Coal-fired electricity generation is significantly cleaner today than it was in the past. The popular misconception that our air quality is deteriorating is incorrect, as evidenced by the Environmental Protection Agency’s (EPA) air quality data, which indicates the opposite. Emissions from the criteria pollutants released from U.S. fossil fuel power plants have decreased as technology has improved and will continue to do so. Modern coal plants, and those retrofitted with control technologies to reduce criteria pollutants, are a success story and are currently providing 15 percent of our electricity, down from over 50% in 2000 due to onerous regulations targeting coal, competition from low-cost natural gas, and massive federal subsidies for wind and solar power plants.
Executive Summary
America’s improving air quality is an untold success story. Even before Congress passed the Clean Air Act Amendments of 1970, air quality had been improving for decades. And since 1970, the six so-called criteria pollutants have declined significantly, even though our coal-fired plants have generated as much as 52% of U.S. electricity, and are still providing 15%. The “criteria pollutants” are carbon monoxide, lead, sulfur dioxide (SO2), nitrogen oxides (NOx), ground-level ozone, and particulate matter (PM). They are called “criteria” pollutants because the EPA sets the criteria for permissible levels.
Between 1970 and 2023, the combined emissions of the six common pollutants (PM2.5 and PM10, SO2, NOx, VOCs, CO, and Pb) dropped by 78%. This progress occurred while U.S. economic indicators remained strong; the economy improved by 321%, Americans drove more miles (194%), the population increased by 63%, and energy use increased by 42%, all while the environment became cleaner. The graph below also shows that carbon dioxide emissions, after having risen gradually for decades, have decreased since 2007.

One factor in improving air quality has been the pollution-control technologies used by coal-fired power plants. Today’s coal-fired electricity generating plants produce more power with less emissions of criteria pollutants than ever before. According to the National Energy Technology Laboratory (NETL), a new pulverized coal plant (operating at lower, “subcritical” temperatures and pressures) reduces the emission of NOx by 83 percent, SO2 by 98 percent and PM by 99.8 percent, as compared with a similar plant having no pollution controls. Air quality will continue to improve in the future because of improved technology.

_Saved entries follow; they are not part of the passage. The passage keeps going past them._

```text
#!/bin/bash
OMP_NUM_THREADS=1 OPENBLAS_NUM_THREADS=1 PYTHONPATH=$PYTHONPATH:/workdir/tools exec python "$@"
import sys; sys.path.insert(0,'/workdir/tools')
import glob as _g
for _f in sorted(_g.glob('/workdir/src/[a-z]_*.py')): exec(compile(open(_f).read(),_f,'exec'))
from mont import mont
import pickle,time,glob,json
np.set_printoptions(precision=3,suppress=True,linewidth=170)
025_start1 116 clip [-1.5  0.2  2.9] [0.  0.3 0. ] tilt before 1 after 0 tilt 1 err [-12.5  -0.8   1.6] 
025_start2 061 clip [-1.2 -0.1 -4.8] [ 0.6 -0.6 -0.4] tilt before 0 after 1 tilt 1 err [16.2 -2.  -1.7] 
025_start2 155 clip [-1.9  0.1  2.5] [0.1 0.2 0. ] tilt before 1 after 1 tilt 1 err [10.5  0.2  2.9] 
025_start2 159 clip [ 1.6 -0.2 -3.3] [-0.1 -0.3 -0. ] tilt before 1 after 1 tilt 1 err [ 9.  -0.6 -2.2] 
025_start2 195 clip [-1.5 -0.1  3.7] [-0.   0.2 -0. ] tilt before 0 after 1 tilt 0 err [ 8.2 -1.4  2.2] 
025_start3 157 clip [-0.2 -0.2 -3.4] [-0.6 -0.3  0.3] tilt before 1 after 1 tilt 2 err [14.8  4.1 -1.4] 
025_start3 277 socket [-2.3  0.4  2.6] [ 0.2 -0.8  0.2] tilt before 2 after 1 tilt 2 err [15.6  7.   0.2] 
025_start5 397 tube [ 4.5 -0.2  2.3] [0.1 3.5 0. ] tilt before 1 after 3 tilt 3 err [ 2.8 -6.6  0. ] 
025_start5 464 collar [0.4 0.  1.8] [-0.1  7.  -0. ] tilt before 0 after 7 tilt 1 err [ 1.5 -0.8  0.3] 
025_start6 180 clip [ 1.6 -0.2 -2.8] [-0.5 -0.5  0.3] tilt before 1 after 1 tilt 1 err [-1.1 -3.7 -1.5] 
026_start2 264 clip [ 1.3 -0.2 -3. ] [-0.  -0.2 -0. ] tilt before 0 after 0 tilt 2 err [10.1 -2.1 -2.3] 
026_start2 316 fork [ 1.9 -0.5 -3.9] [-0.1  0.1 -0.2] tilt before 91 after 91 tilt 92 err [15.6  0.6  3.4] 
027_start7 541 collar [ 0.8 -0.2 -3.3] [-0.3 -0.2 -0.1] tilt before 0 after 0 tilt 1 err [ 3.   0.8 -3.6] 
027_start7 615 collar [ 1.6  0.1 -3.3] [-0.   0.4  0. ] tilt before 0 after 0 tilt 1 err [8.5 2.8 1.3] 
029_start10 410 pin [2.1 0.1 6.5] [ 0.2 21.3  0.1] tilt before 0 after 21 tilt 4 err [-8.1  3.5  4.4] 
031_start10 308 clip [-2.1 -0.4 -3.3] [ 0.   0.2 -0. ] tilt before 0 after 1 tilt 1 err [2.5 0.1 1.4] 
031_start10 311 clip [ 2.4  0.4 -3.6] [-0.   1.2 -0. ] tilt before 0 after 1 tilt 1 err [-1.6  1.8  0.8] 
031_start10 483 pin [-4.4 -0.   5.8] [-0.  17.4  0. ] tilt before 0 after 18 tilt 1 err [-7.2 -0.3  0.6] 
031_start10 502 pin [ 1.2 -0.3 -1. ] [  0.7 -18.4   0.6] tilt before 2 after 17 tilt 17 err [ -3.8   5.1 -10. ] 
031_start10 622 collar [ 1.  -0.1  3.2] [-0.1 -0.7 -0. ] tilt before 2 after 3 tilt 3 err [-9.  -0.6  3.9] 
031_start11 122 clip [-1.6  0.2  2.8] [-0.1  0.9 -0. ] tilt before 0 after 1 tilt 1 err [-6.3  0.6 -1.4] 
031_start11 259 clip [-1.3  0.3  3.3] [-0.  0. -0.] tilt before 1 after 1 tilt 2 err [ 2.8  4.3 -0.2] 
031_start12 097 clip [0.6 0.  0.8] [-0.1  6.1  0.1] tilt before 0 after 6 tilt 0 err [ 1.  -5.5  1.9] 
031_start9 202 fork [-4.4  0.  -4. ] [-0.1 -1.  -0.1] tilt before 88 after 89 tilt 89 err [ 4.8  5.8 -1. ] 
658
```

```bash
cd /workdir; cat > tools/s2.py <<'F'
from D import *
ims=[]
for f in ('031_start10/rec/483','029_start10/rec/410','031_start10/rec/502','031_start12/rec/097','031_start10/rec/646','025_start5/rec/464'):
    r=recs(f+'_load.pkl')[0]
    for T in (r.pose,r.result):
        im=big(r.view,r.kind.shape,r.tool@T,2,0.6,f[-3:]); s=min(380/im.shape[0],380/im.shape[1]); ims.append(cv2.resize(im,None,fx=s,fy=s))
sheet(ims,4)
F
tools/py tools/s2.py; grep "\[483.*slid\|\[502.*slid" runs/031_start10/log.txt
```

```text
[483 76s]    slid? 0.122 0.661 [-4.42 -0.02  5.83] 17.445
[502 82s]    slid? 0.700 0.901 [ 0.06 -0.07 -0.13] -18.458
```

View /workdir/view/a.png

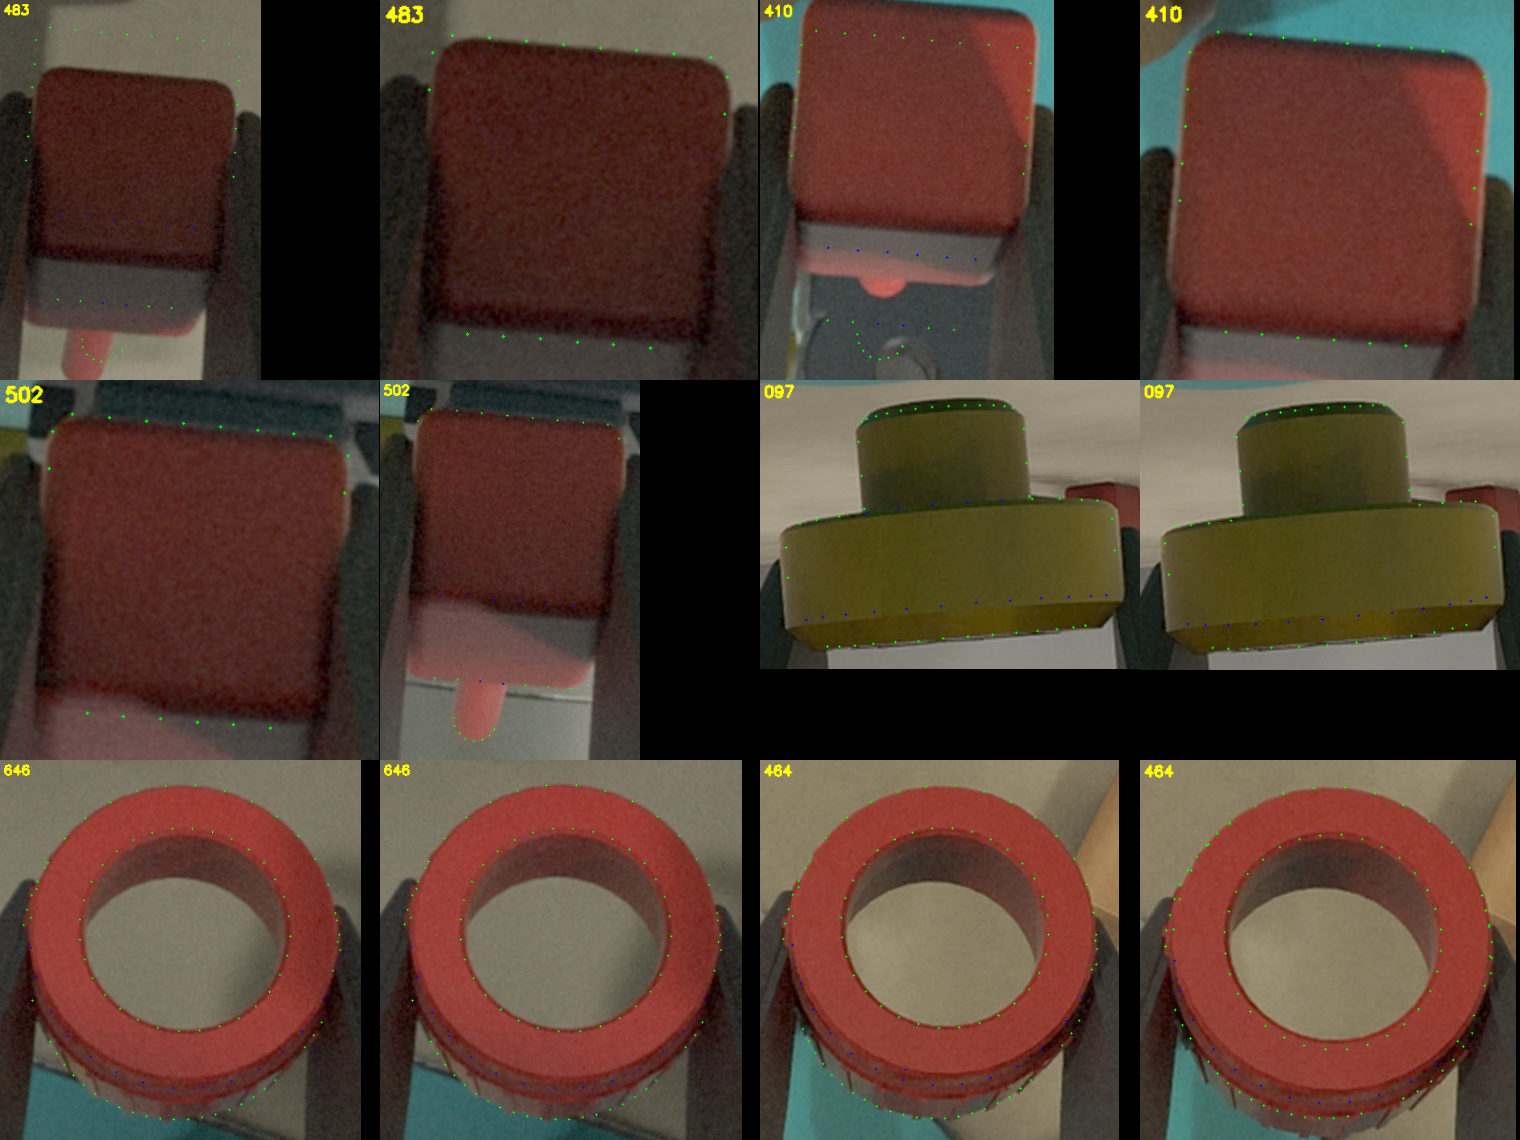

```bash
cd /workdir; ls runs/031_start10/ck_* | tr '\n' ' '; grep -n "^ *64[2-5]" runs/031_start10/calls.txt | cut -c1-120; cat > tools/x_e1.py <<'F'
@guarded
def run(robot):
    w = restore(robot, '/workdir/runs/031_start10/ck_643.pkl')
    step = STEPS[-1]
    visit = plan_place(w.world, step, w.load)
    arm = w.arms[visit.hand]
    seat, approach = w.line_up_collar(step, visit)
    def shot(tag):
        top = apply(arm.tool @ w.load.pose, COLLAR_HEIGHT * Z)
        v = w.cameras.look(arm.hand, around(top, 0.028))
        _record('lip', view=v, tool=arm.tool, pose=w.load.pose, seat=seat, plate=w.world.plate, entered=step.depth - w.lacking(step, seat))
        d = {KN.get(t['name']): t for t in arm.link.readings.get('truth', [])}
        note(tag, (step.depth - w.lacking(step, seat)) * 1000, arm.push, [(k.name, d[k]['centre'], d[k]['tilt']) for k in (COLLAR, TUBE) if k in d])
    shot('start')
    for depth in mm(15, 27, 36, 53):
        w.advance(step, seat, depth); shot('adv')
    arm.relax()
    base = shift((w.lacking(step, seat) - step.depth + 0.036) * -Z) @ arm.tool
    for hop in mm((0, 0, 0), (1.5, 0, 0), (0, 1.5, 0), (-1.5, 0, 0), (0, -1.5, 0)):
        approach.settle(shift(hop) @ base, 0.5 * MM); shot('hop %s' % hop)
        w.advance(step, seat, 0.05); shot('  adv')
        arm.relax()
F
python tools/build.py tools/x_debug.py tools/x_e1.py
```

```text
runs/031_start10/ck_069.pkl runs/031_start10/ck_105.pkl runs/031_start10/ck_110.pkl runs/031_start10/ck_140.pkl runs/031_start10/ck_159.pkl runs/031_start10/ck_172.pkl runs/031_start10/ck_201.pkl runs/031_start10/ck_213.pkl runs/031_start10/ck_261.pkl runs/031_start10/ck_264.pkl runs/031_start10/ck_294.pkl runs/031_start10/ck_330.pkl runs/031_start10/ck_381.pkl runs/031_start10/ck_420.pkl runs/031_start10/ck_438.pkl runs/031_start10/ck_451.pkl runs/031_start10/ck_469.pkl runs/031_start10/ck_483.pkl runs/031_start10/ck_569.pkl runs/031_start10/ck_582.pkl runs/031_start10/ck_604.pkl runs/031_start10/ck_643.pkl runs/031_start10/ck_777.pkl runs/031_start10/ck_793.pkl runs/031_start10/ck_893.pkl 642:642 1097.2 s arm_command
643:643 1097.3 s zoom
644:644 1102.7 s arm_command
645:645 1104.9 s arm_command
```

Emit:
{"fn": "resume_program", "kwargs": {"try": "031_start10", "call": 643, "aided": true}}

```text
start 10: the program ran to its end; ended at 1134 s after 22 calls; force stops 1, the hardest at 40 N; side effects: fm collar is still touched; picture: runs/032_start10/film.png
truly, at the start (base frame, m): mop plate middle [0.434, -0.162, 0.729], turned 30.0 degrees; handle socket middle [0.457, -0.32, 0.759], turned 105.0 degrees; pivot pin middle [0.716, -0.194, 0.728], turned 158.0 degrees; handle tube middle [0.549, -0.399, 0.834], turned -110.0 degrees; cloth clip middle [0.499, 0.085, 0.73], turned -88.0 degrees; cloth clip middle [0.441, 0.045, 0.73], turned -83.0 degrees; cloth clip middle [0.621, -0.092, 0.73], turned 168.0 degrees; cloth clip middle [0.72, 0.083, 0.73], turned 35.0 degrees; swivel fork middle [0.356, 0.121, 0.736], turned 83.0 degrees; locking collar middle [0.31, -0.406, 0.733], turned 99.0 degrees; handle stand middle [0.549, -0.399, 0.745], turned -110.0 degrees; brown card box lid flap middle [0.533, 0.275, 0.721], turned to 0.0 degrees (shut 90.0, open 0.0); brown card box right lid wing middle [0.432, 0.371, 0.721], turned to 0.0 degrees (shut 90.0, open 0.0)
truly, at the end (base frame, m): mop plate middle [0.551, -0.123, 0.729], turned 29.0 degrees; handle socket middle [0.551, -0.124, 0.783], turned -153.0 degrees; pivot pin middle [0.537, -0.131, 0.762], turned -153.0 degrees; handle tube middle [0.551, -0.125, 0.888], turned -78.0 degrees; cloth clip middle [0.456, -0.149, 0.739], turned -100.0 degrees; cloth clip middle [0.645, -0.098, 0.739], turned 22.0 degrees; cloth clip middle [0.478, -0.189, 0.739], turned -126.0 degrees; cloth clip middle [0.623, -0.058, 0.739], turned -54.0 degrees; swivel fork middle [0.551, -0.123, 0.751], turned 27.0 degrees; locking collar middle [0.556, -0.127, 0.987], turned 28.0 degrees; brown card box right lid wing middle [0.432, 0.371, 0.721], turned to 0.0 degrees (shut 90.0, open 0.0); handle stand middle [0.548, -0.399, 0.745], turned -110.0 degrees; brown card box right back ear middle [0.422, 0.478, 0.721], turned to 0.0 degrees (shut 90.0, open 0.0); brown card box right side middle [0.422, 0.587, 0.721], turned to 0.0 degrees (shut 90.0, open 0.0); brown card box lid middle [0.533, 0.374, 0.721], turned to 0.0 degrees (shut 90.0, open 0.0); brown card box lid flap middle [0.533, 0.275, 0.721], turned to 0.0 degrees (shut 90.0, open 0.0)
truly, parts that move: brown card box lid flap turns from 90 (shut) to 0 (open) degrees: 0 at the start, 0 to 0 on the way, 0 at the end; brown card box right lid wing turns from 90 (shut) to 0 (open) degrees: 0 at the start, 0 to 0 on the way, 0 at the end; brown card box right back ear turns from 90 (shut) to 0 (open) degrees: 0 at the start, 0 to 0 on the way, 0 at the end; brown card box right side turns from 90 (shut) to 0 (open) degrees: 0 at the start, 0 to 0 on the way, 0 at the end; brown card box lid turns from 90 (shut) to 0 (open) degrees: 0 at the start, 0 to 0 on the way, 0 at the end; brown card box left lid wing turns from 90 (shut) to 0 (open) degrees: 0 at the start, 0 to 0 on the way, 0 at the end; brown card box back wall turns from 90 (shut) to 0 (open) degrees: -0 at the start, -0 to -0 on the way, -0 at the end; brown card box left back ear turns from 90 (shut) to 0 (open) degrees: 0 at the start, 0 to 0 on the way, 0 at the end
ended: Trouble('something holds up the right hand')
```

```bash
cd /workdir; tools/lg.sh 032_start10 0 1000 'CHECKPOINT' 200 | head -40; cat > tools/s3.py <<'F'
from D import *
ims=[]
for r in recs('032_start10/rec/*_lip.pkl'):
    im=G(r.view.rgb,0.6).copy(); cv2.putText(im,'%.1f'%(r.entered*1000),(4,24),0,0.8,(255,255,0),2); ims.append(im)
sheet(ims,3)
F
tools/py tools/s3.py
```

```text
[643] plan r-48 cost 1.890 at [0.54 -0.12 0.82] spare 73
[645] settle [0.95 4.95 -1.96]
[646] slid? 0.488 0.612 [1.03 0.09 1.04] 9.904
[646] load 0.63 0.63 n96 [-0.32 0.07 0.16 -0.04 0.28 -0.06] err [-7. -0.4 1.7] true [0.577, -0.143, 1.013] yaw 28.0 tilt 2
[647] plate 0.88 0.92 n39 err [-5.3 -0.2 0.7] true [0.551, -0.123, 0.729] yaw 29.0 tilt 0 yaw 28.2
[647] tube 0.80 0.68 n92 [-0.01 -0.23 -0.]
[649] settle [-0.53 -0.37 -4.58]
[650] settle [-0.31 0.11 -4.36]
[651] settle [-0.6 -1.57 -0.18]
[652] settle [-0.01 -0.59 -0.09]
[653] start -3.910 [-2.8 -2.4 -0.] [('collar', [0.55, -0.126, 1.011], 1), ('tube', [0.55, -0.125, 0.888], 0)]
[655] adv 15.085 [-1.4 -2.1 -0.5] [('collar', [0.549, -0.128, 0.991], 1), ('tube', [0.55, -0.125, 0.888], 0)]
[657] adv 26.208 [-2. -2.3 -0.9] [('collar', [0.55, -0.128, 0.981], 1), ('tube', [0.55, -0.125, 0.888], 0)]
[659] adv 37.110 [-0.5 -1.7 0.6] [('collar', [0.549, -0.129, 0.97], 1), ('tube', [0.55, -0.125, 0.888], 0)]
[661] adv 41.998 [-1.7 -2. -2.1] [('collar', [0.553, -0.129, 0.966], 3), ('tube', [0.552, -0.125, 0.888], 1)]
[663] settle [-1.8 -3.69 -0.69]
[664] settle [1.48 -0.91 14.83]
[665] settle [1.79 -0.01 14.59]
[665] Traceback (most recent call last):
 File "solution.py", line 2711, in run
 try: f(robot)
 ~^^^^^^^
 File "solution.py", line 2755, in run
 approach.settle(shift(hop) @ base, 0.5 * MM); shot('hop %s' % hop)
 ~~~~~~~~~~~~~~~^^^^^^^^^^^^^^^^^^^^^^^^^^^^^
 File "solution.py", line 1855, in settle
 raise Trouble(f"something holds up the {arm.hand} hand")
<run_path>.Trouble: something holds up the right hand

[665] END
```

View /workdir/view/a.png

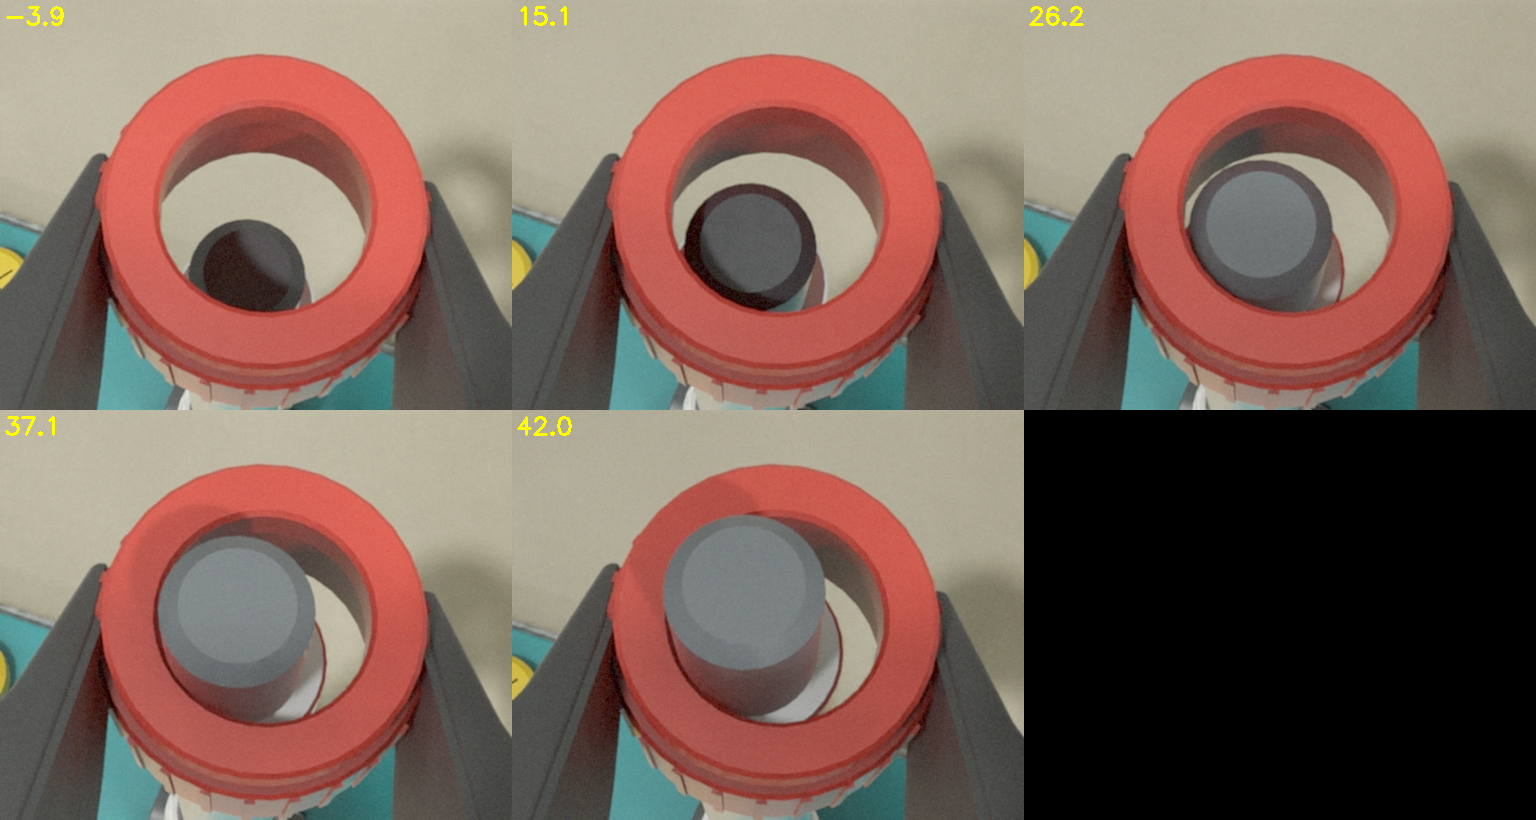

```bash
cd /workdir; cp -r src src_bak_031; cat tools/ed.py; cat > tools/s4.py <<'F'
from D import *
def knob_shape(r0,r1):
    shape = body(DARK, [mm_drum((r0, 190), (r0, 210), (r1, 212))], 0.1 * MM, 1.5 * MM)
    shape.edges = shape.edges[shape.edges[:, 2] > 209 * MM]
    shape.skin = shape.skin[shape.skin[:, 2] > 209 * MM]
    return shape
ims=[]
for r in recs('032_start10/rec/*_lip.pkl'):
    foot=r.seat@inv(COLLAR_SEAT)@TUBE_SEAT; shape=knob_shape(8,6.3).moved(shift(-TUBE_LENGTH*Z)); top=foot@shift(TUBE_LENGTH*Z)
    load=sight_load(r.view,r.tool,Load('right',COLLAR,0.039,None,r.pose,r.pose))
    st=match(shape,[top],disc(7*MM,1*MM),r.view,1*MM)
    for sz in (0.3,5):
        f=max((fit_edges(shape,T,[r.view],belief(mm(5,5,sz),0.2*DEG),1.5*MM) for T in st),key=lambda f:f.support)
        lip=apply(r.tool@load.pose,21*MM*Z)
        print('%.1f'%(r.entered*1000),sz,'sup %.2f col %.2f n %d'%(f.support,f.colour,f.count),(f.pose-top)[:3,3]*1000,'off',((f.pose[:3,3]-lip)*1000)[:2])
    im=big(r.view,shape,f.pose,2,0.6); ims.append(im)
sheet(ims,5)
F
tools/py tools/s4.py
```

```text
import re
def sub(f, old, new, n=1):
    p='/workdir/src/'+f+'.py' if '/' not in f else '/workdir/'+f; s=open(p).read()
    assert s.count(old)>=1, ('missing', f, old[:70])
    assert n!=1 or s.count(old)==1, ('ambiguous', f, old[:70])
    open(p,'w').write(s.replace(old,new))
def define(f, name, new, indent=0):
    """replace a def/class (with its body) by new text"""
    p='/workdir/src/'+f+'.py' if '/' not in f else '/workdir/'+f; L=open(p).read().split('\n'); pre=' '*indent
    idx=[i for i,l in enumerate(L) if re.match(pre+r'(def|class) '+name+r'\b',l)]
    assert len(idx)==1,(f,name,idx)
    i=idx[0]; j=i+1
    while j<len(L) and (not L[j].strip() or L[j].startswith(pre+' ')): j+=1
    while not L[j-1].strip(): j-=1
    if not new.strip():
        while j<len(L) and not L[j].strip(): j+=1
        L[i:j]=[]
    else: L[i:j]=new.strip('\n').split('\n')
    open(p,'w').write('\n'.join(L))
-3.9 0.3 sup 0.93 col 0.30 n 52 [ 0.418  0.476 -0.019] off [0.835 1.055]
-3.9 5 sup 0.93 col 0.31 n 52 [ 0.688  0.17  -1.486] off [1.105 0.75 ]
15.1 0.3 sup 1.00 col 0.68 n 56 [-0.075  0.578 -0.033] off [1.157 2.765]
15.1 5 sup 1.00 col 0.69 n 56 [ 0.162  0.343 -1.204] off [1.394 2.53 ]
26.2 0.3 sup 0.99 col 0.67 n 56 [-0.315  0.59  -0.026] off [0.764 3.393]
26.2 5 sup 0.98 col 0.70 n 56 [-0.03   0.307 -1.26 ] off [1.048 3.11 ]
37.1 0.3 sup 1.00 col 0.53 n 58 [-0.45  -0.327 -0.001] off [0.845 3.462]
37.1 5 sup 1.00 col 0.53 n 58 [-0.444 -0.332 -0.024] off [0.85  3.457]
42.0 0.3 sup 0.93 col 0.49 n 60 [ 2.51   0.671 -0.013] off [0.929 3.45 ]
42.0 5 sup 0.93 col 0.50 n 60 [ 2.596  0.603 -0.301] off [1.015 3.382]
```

Today, coal-fired electricity generation produces 15 percent of the electricity generated in America and provides many jobs. For example, Prairie State Energy Campus, a two-unit 1,600-megawatt supercritical coal plant operating since 2012 in southern Illinois, generates clean electricity by using five technologies: nitrogen oxide controls, Selective Catalytic Reduction, dry electrostatic precipitators, sulfur dioxide scrubbers, and wet electrostatic precipitators, at a cost of $1 billion. Six and a half million tons of coal are mined a year at a coal mine adjacent to the power plant. Between the power plant, coal mine, and other assets, the campus is projected to inject over $22 billion into the regional economy over the next 30 years, employing 309 workers. Due to its environmental control technologies, the plant emits 80% less criteria pollutants, delivering electricity to 2.5 million homes in eight states. Because it is a base load plant, it can operate around the clock and be responsive to demand for power from consumers, unlike inherently intermittent plants such as wind and solar. Because of its supercritical steam generators and not needing to transport coal, the company expects a 15% reduction in carbon dioxide emissions compared with other coal-fired power plants.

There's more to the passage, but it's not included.